I stepped back. "So the government knows?"

"They support it," he said. "The facility runs the black market. The gangs serve as distributors, smugglers, enforcement. In exchange, the government gets weapons, intelligence, plausible deniability. They all benefit."

I stared at him. "And you worked for them."

"I worked to survive," Kade said. "You think I wanted that life? You think I liked what they made me do?"

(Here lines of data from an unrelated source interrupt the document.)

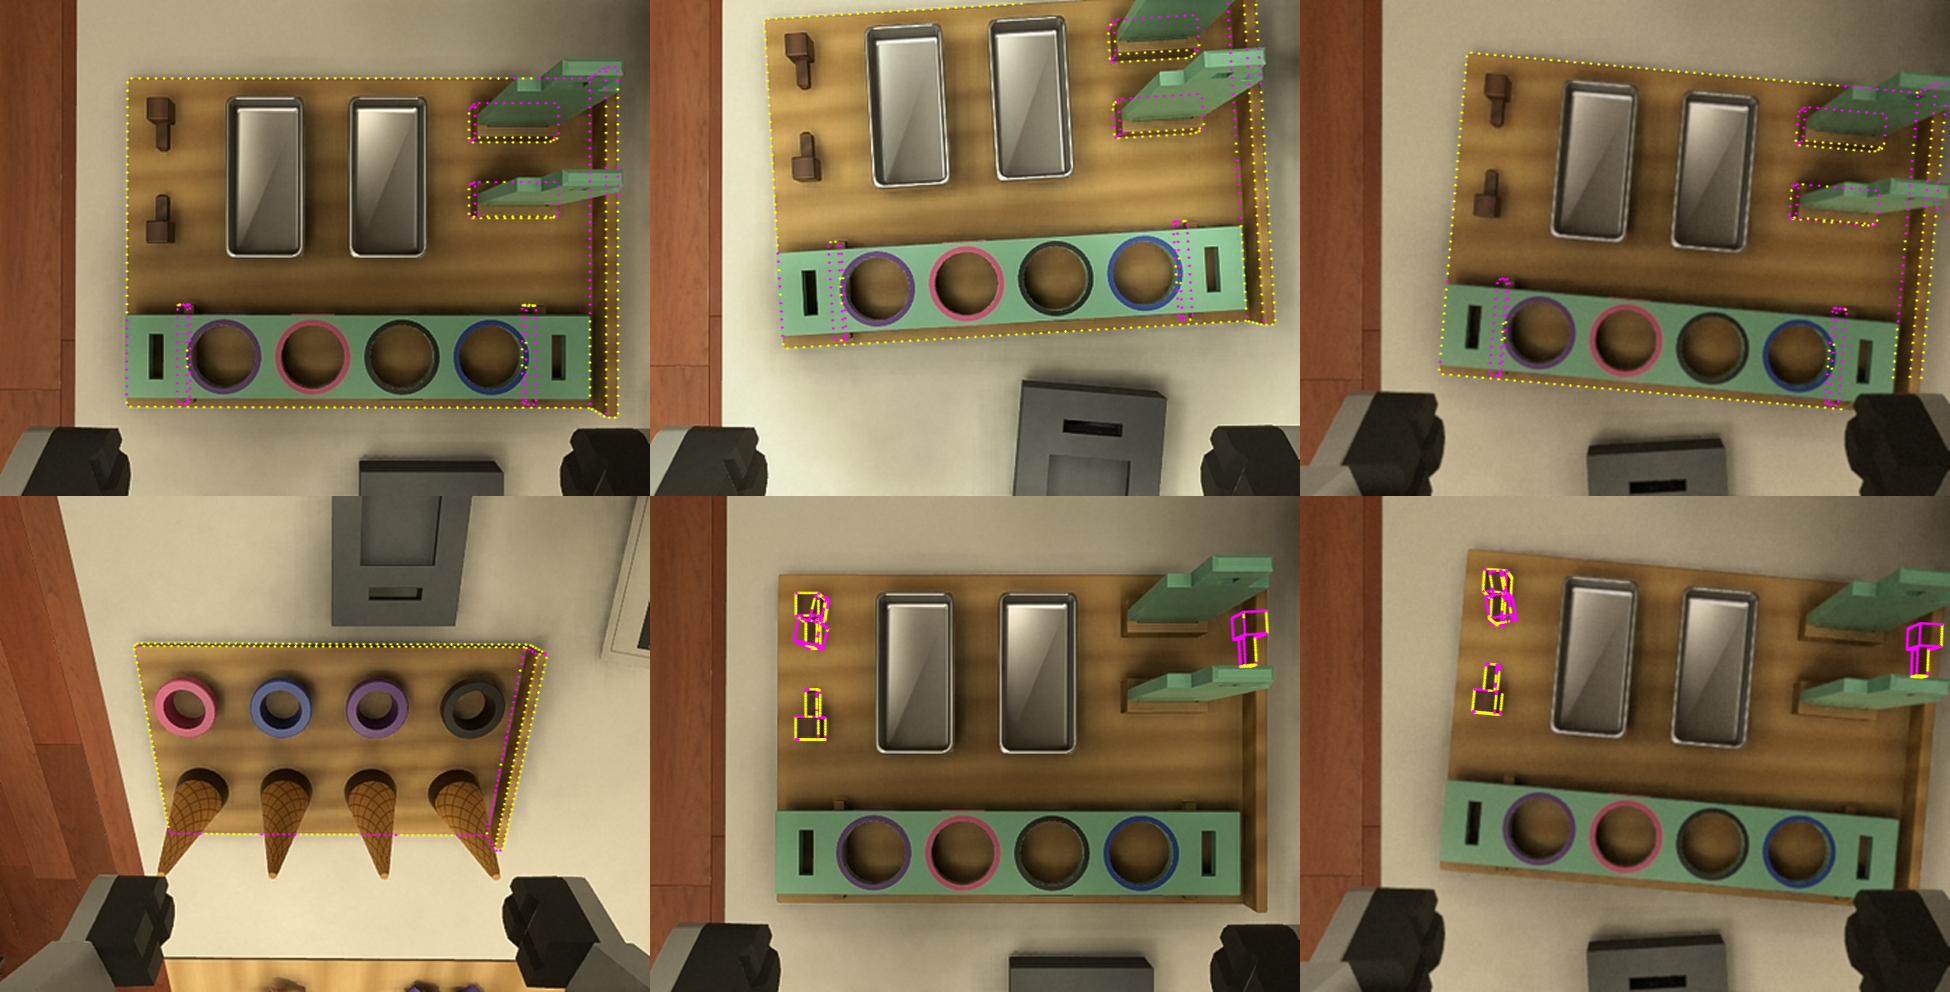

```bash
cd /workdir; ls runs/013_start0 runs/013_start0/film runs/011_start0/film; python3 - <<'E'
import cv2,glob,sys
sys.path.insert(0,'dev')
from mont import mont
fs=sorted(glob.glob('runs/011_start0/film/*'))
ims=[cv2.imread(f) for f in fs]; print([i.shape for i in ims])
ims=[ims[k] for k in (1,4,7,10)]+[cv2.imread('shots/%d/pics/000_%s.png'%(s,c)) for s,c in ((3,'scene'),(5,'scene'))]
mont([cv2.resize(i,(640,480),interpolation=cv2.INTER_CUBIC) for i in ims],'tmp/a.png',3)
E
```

"You didn't stop it either."

His mouth twisted. "Neither did you."

That one landed like a punch.

"I didn't choose this," I hissed.

"No," he said. "But you stayed."

I turned away, heart pounding.

He didn't follow.

Just let the words hang between us, heavy as blood.

"They'll never let you go, you know," he said after a while. "They don't let any of us go. You think they're just going to let you walk back in and ask for your pet hybrid like nothing happened?"

"He's not a pet," I snapped.

"Doesn't matter what he is to you," Kade said. "To them, he's property. A product. Same as everything else they built."

I gritted my teeth. "I'll burn it all down if I have to."

He didn't respond.

Didn't have to.

Because we both knew—

If I was going back…

I wouldn't be coming back out the same.